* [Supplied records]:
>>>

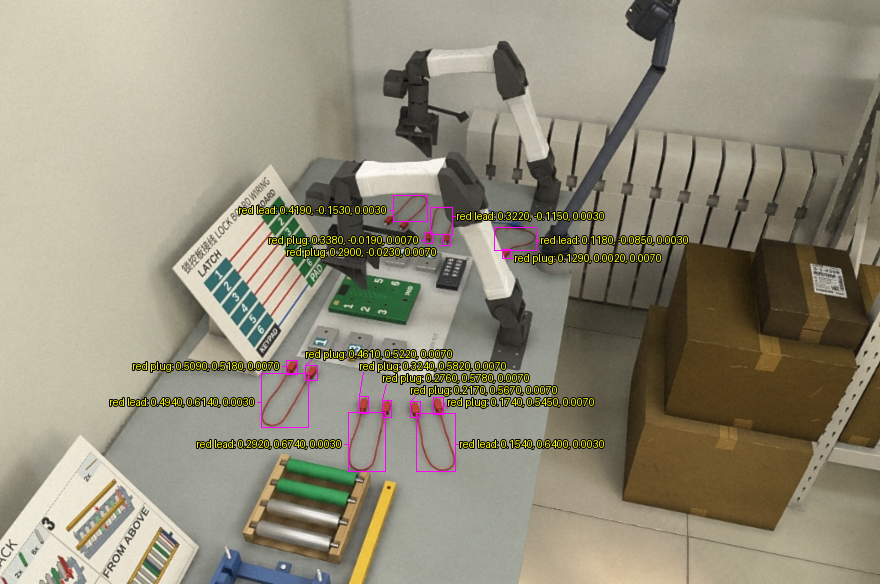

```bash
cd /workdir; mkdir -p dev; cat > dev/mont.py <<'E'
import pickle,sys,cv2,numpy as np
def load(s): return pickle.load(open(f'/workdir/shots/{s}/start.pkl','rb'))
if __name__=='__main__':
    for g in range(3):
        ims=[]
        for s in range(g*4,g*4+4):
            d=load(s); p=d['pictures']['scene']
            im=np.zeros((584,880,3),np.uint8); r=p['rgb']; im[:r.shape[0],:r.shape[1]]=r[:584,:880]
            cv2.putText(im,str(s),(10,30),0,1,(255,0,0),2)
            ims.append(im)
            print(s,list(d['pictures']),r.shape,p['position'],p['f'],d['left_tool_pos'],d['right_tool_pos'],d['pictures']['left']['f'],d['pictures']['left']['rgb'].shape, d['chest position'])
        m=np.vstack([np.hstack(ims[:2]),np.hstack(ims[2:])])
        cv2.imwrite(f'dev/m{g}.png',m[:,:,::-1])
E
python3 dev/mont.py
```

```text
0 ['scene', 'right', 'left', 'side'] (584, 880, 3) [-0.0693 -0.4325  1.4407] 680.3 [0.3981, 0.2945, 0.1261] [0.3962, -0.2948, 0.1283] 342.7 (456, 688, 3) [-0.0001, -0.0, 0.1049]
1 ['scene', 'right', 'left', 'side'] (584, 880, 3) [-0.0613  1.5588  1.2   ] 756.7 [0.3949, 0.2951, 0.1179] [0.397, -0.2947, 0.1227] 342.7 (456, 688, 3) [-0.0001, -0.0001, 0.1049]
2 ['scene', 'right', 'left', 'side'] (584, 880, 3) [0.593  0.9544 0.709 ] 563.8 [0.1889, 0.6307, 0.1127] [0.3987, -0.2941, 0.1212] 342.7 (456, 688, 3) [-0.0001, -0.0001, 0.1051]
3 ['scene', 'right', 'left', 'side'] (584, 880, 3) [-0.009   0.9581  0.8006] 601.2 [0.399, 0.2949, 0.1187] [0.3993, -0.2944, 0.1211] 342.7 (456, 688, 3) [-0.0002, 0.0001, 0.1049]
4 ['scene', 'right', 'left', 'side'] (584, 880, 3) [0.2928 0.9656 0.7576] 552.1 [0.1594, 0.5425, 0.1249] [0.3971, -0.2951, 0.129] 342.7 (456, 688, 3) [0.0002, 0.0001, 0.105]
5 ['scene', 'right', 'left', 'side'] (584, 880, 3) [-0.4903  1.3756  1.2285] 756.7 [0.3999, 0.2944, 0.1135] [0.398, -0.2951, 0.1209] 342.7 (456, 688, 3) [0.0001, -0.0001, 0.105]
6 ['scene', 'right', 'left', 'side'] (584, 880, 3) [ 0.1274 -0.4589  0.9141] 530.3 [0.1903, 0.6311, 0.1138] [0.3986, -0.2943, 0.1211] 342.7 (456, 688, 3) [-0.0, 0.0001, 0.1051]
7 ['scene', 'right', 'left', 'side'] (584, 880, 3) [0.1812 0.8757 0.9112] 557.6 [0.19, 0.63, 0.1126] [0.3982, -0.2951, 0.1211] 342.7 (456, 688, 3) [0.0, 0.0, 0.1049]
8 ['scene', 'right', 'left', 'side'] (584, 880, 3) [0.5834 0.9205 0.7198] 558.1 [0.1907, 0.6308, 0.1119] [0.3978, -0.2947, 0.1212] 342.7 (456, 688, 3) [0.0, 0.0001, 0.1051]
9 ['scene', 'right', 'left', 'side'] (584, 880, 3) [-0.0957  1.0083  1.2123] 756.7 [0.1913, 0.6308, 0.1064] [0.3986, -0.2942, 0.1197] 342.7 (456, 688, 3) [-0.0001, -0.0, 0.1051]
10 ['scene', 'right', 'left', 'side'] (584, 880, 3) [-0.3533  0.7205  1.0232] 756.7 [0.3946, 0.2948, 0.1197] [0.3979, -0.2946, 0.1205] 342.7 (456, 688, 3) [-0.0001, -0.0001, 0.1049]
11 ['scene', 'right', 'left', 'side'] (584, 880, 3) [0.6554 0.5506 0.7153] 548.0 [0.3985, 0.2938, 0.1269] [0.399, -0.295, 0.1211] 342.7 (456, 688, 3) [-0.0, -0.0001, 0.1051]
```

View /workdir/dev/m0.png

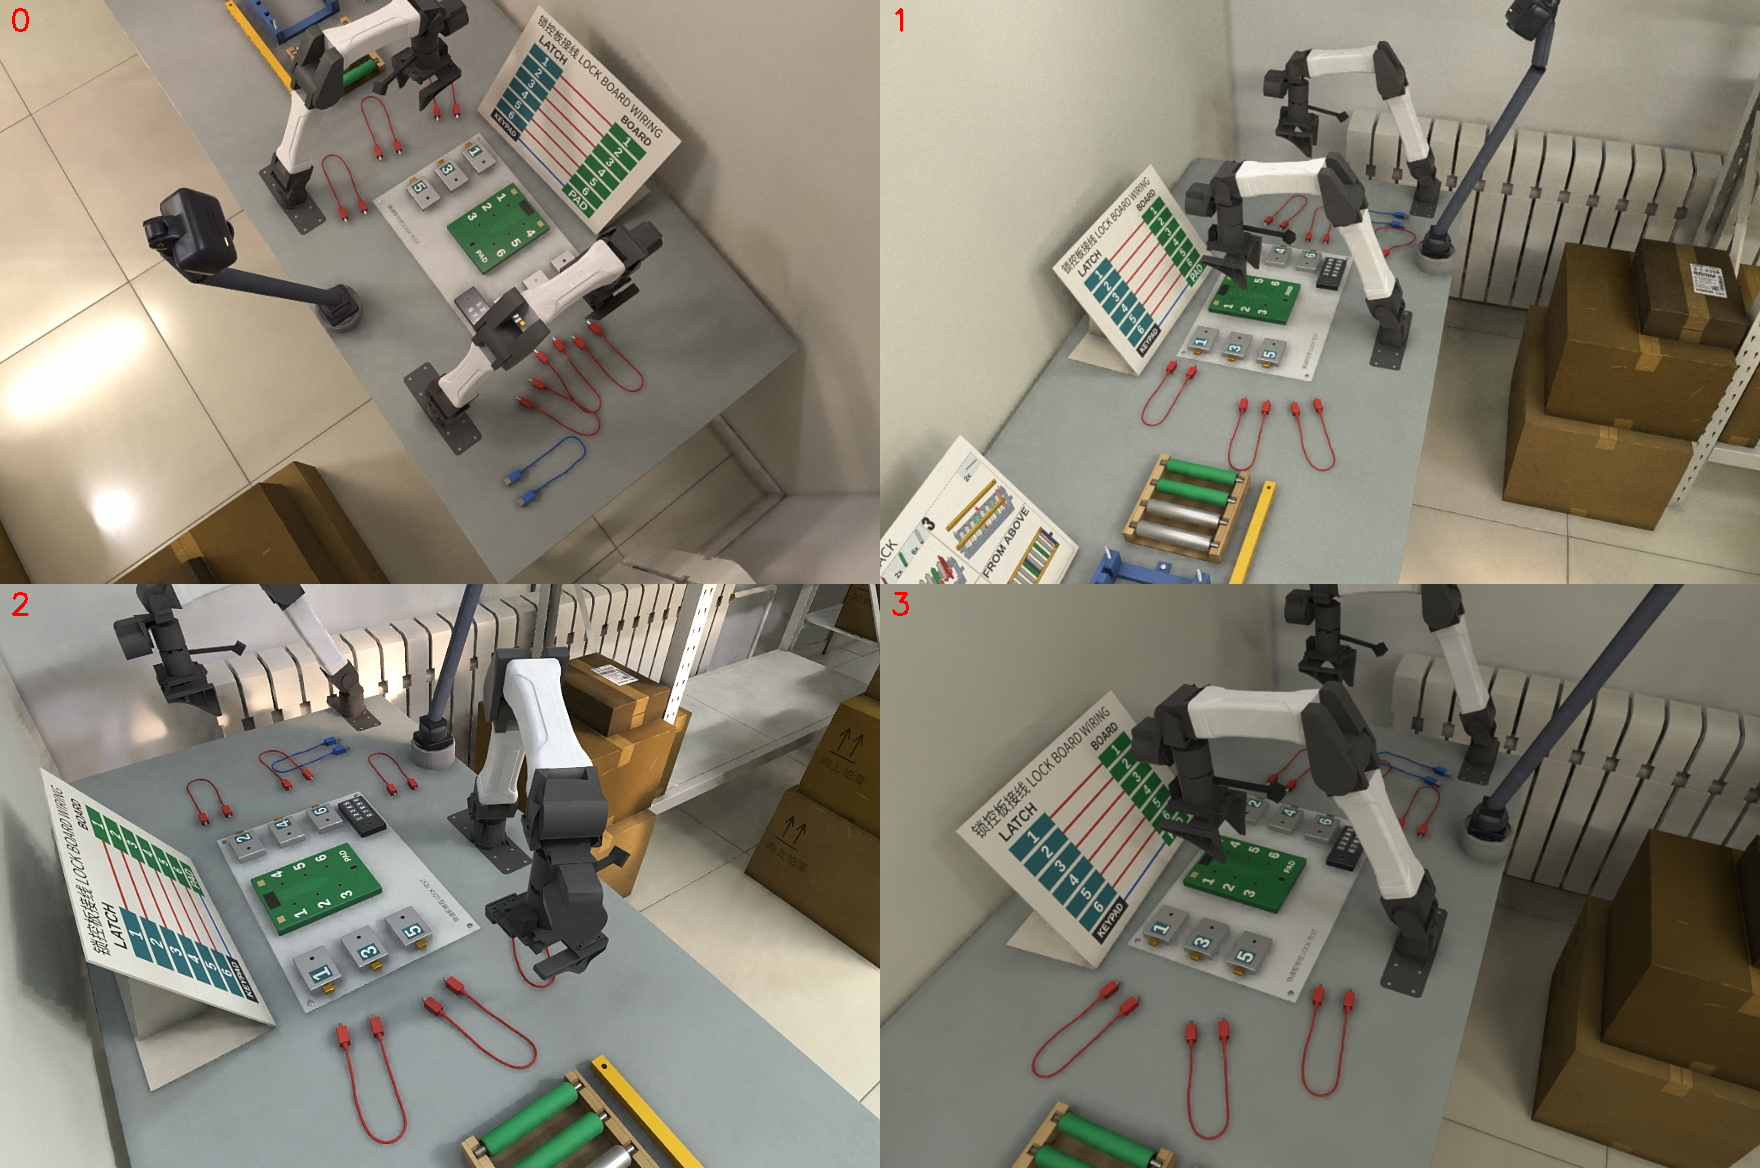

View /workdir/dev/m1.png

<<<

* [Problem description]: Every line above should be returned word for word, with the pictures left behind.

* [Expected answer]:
```bash
cd /workdir; mkdir -p dev; cat > dev/mont.py <<'E'
import pickle,sys,cv2,numpy as np
def load(s): return pickle.load(open(f'/workdir/shots/{s}/start.pkl','rb'))
if __name__=='__main__':
    for g in range(3):
        ims=[]
        for s in range(g*4,g*4+4):
            d=load(s); p=d['pictures']['scene']
            im=np.zeros((584,880,3),np.uint8); r=p['rgb']; im[:r.shape[0],:r.shape[1]]=r[:584,:880]
            cv2.putText(im,str(s),(10,30),0,1,(255,0,0),2)
            ims.append(im)
            print(s,list(d['pictures']),r.shape,p['position'],p['f'],d['left_tool_pos'],d['right_tool_pos'],d['pictures']['left']['f'],d['pictures']['left']['rgb'].shape, d['chest position'])
        m=np.vstack([np.hstack(ims[:2]),np.hstack(ims[2:])])
        cv2.imwrite(f'dev/m{g}.png',m[:,:,::-1])
E
python3 dev/mont.py
```

```text
0 ['scene', 'right', 'left', 'side'] (584, 880, 3) [-0.0693 -0.4325  1.4407] 680.3 [0.3981, 0.2945, 0.1261] [0.3962, -0.2948, 0.1283] 342.7 (456, 688, 3) [-0.0001, -0.0, 0.1049]
1 ['scene', 'right', 'left', 'side'] (584, 880, 3) [-0.0613  1.5588  1.2   ] 756.7 [0.3949, 0.2951, 0.1179] [0.397, -0.2947, 0.1227] 342.7 (456, 688, 3) [-0.0001, -0.0001, 0.1049]
2 ['scene', 'right', 'left', 'side'] (584, 880, 3) [0.593  0.9544 0.709 ] 563.8 [0.1889, 0.6307, 0.1127] [0.3987, -0.2941, 0.1212] 342.7 (456, 688, 3) [-0.0001, -0.0001, 0.1051]
3 ['scene', 'right', 'left', 'side'] (584, 880, 3) [-0.009   0.9581  0.8006] 601.2 [0.399, 0.2949, 0.1187] [0.3993, -0.2944, 0.1211] 342.7 (456, 688, 3) [-0.0002, 0.0001, 0.1049]
4 ['scene', 'right', 'left', 'side'] (584, 880, 3) [0.2928 0.9656 0.7576] 552.1 [0.1594, 0.5425, 0.1249] [0.3971, -0.2951, 0.129] 342.7 (456, 688, 3) [0.0002, 0.0001, 0.105]
5 ['scene', 'right', 'left', 'side'] (584, 880, 3) [-0.4903  1.3756  1.2285] 756.7 [0.3999, 0.2944, 0.1135] [0.398, -0.2951, 0.1209] 342.7 (456, 688, 3) [0.0001, -0.0001, 0.105]
6 ['scene', 'right', 'left', 'side'] (584, 880, 3) [ 0.1274 -0.4589  0.9141] 530.3 [0.1903, 0.6311, 0.1138] [0.3986, -0.2943, 0.1211] 342.7 (456, 688, 3) [-0.0, 0.0001, 0.1051]
7 ['scene', 'right', 'left', 'side'] (584, 880, 3) [0.1812 0.8757 0.9112] 557.6 [0.19, 0.63, 0.1126] [0.3982, -0.2951, 0.1211] 342.7 (456, 688, 3) [0.0, 0.0, 0.1049]
8 ['scene', 'right', 'left', 'side'] (584, 880, 3) [0.5834 0.9205 0.7198] 558.1 [0.1907, 0.6308, 0.1119] [0.3978, -0.2947, 0.1212] 342.7 (456, 688, 3) [0.0, 0.0001, 0.1051]
9 ['scene', 'right', 'left', 'side'] (584, 880, 3) [-0.0957  1.0083  1.2123] 756.7 [0.1913, 0.6308, 0.1064] [0.3986, -0.2942, 0.1197] 342.7 (456, 688, 3) [-0.0001, -0.0, 0.1051]
10 ['scene', 'right', 'left', 'side'] (584, 880, 3) [-0.3533  0.7205  1.0232] 756.7 [0.3946, 0.2948, 0.1197] [0.3979, -0.2946, 0.1205] 342.7 (456, 688, 3) [-0.0001, -0.0001, 0.1049]
11 ['scene', 'right', 'left', 'side'] (584, 880, 3) [0.6554 0.5506 0.7153] 548.0 [0.3985, 0.2938, 0.1269] [0.399, -0.295, 0.1211] 342.7 (456, 688, 3) [-0.0, -0.0001, 0.1051]
```

View /workdir/dev/m0.png


View /workdir/dev/m1.png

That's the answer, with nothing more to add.